Es una injusticia. Ese no debería haber sido el final de su historia.

Igual que el final de Casio.

Desde la distancia, la muerte parece el final de una historia. Pero cuando estás cerca, cuando hueles la piel abrasada y ves las entrañas, la entiendes como lo que es. Una cauterización traumática de un hilo de vida. Sin propósito. Sin conclusión. Solo un tijeretazo.

Sabía que la guerra era terrible, pero no esperaba que me diera miedo.

¿Cómo puede alguien no temerla cuando la muerte no es más que un gigante ciego con unas tijeras?

Esto no terminará bien. Dido intuirá la acción de una mano taimada, porque ella no ha visto a su hija convertirse en un borrón de órganos. Pero Rómulo lo sabía. Le daba pavor esto. Dio su vida para detenerlo, y fracasó.

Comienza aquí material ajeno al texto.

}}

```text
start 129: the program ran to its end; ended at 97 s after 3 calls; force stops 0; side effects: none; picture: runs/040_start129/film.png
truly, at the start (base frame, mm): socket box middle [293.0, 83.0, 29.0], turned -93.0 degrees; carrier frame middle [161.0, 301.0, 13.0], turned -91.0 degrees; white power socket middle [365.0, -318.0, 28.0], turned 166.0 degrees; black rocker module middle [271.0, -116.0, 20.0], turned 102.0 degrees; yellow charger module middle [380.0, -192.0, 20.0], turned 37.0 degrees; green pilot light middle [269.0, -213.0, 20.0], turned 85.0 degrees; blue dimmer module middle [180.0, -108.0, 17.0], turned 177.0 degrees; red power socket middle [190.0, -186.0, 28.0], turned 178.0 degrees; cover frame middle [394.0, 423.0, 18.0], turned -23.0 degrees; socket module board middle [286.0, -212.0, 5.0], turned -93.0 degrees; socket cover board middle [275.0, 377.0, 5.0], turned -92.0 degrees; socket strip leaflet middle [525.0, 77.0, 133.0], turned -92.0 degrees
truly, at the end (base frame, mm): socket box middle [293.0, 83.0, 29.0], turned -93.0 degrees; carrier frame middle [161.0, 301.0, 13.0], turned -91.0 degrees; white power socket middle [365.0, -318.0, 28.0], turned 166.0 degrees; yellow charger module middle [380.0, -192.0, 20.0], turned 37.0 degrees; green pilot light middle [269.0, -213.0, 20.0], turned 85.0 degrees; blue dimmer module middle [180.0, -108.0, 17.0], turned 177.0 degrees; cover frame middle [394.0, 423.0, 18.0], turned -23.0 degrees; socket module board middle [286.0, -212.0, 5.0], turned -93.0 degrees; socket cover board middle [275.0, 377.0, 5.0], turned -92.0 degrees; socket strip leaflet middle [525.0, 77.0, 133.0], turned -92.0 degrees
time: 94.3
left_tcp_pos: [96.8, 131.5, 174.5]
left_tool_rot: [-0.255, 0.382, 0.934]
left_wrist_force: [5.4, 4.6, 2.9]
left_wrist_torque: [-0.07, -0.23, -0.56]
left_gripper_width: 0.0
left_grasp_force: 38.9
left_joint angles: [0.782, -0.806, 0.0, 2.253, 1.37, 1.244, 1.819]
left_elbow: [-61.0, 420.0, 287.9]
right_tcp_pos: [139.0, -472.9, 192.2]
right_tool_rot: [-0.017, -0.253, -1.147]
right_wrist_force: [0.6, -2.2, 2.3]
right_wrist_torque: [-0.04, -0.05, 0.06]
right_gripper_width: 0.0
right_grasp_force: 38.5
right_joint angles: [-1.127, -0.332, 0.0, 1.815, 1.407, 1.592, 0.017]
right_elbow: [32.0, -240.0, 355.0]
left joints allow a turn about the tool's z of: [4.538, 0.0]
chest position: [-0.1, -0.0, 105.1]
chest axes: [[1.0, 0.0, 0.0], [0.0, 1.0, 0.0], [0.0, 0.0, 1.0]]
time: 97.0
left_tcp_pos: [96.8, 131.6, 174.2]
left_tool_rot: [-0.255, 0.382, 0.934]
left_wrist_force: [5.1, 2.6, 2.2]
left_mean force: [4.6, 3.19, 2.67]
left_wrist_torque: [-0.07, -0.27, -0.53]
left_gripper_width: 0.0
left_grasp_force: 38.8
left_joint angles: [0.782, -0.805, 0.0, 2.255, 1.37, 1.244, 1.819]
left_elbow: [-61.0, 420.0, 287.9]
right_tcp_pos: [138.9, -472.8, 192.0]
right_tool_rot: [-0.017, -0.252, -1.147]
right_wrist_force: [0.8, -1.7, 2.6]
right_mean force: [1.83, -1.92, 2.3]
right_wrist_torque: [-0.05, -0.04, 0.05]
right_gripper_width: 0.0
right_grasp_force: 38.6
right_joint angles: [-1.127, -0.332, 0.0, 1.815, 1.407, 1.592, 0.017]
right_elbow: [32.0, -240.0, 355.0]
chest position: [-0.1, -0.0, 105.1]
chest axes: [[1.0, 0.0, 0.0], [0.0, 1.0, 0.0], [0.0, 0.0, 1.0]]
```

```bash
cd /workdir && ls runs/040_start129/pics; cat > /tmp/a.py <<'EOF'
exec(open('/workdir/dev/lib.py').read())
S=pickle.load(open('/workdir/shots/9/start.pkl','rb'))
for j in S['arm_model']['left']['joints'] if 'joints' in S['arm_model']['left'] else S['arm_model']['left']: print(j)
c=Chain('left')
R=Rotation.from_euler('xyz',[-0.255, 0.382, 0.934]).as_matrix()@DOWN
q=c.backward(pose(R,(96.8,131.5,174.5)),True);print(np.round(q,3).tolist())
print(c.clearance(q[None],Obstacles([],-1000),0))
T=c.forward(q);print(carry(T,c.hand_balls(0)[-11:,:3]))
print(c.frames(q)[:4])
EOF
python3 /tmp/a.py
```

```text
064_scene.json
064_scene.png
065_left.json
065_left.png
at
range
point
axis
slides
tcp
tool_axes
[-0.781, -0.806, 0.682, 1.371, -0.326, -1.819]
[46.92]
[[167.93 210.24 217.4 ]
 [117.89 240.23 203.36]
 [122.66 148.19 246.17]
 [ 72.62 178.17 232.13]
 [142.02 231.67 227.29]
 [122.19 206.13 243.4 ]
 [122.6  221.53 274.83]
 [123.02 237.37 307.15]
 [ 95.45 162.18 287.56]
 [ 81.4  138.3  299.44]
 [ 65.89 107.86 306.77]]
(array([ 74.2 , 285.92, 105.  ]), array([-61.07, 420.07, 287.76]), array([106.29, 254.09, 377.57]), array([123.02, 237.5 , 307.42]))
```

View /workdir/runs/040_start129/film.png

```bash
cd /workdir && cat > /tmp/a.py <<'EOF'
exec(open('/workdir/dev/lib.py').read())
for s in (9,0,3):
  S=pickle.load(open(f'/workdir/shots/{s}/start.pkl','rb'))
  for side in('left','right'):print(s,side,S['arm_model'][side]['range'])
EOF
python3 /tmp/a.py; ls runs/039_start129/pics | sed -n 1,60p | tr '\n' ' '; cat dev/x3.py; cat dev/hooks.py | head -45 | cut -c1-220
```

Tampoco me apetece mucho contárselo a Diomedes. Si es que llego a tener la oportunidad.

Lo último que recuerdo es que la existencia se rompió en dos. Al menos ese es el ruido que emitió el cielo cuando el Dios de la Tormenta cayó al suelo del desierto.

No fueron las cargas explosivas de Kalindora ni las de Rhone ni las de Cicerón las que destruyeron la máquina. Implacablemente repelidos por la guarnición, mis pretorianos llevaron a cabo tres cargas contra los piñones de los cañones de riel enemigos. Solo con la última conseguí colocar mi misil final en los motores de gravedad. Seguir adelante solo no fue una elección consciente. Una munición enemiga destruyó mi radiotransmisor, así que no sabía que mis compañeros estaban muertos. Horas después todavía no sé sus nombres.

Me parece inmoral.

Establezco un diagnóstico. La munición de mi cañón de riel está agotada. Me queda poca carga en el reactor de energía que alimenta el puño de pulsos, los motores y el soporte vital. El caparazón estelar ya está parasitándole energía a la armadura de pulsos para continuar funcionando. Tendré que desconectarlo pronto.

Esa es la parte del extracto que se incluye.